CD Skripsi
Analisis Multidimensional Scaling Dan Cluster Fuzzy C-Means Pada Data Indikator Kesejahteraan Rakyat Di Indonesia
ABSTRACT
The Covid-19 pandemic has disrupted various sectors of people's lives which have an impact on the level of people's welfare in an area. The value of PDRB, per capita expenditure, percentage of the poor, participation rate, and average schooling are some of the variables that can provide an overview of the welfare of the people in an area. Mapping and clustering can be done to determine the level of welfare of the people in Indonesia due to the Covid-19 pandemic. In this study, using the Central Bureau of Statistics data, namely indicators of the welfare of the people of provinces and regencies/cities in Indonesia.

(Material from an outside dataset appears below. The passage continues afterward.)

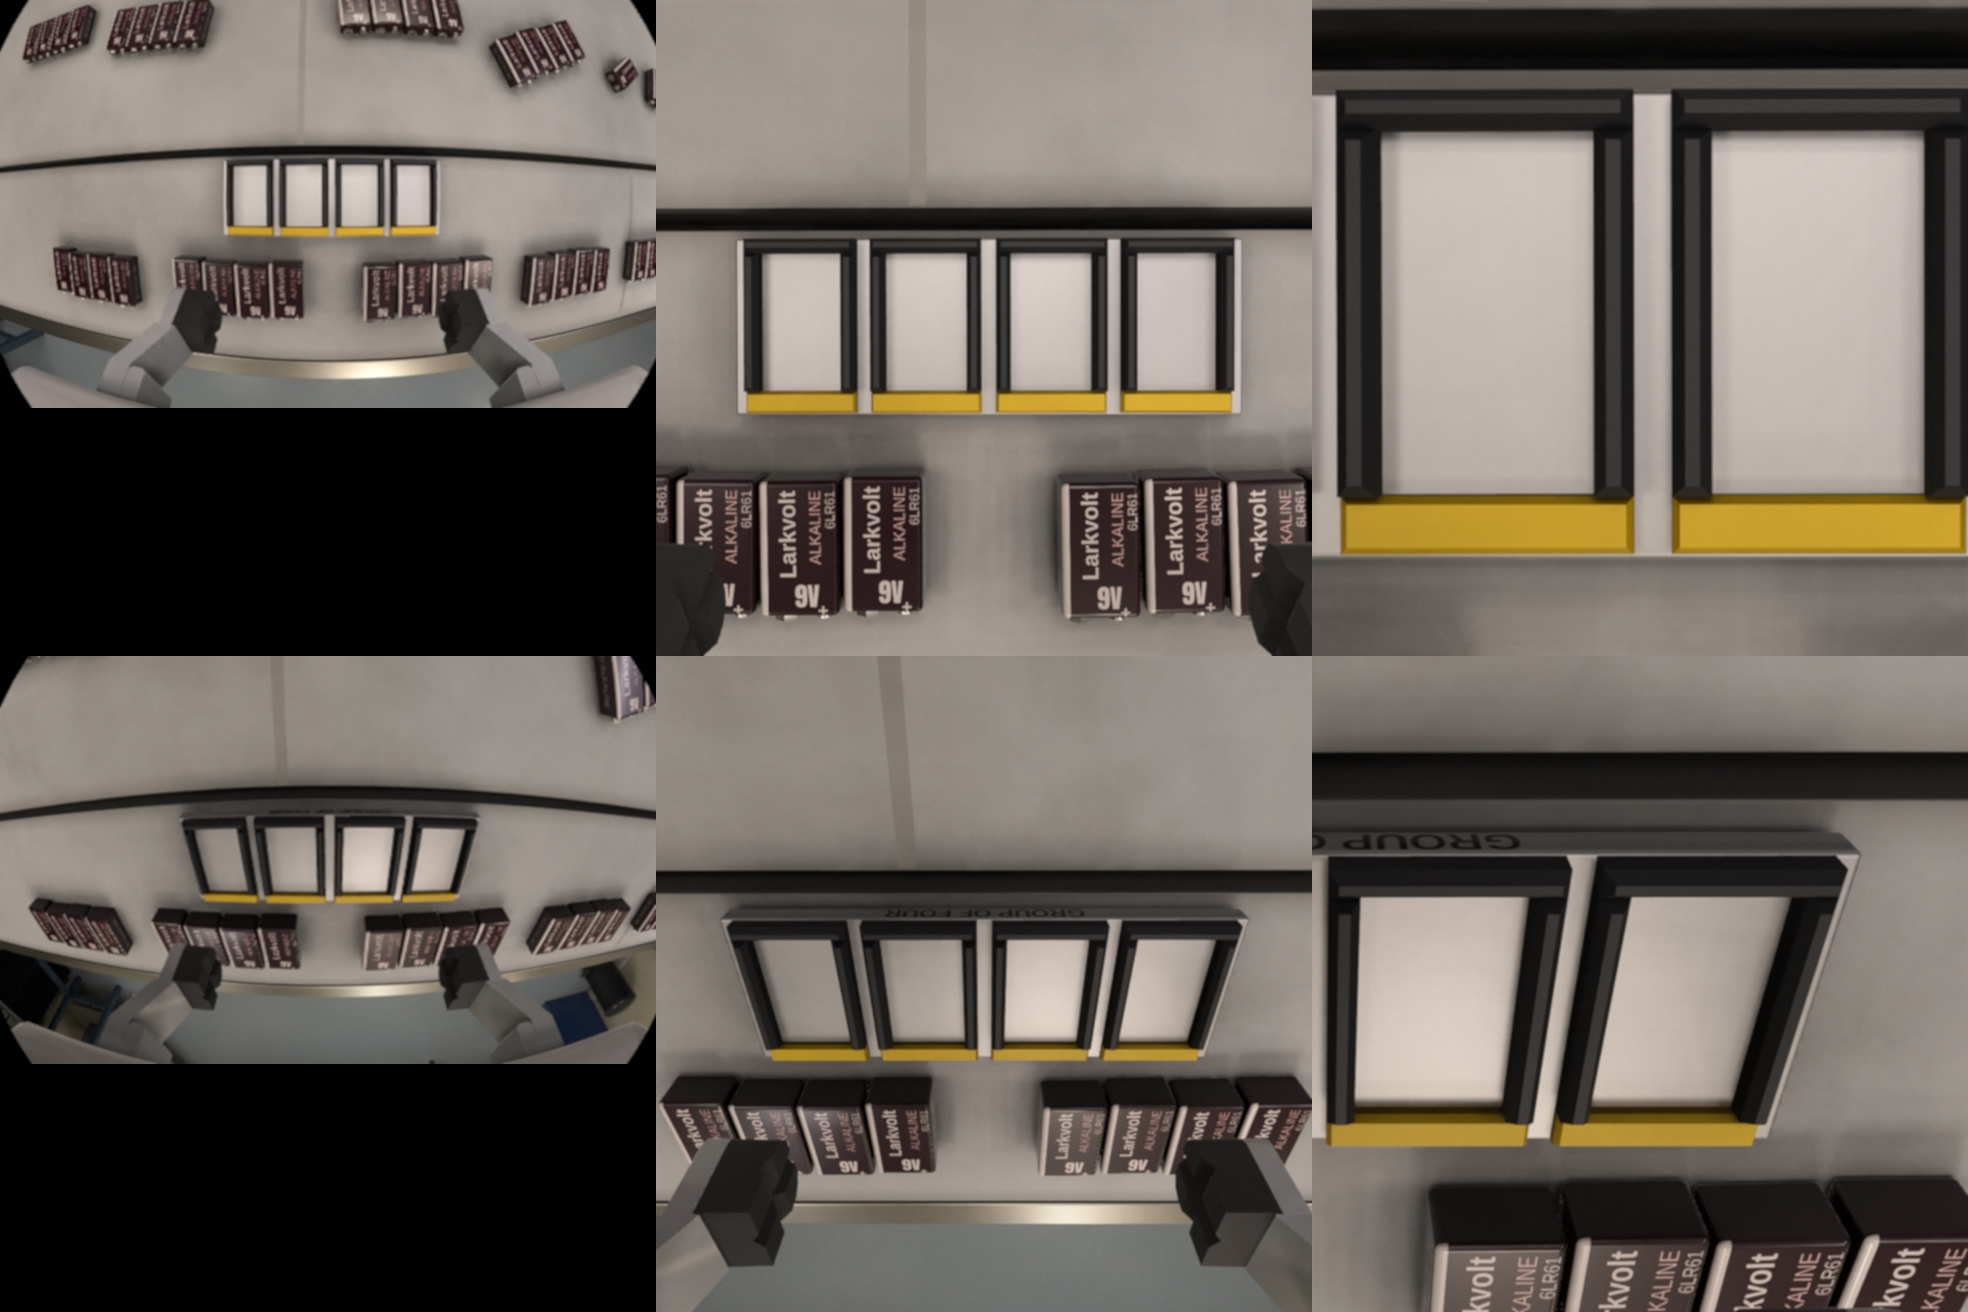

The mapping analysis was carried out using multidimensional scaling resulting in 2 groups of provinces with group 1 consisting of 30 provinces and group 2 consisting of 4 provinces and 2 groups of regencies/cities with group 1 consisting of 494 regencies/cities and group 2 consisting of 20 regencies/cities. Multidimensional scaling validation values in the form of STRES values obtained in provinces and regencies/city data are close to 0 and R square equal to 1 which means the results are very good. The grouping was carried out using fuzzy C-Means which resulted in 2 provinces clusters with cluster 1 consisting of 30 provinces and cluster 2 consisting of 4 provinces and 2 clusters of regencies/cities with cluster 1 consisting of 495 regencies/cities and cluster 2 consisting of 19 regencies/cities. Based on the comparison of each variable obtained by cluster 2, cluster 2 is more prosperous than cluster 1. Cluster validation values in the form of MPC and FSI obtained are close to 1 so that the cluster results obtained are very good.
Keywords: Welfare indicators, multidimensional scaling, fuzzy C-Means, validation of clusters.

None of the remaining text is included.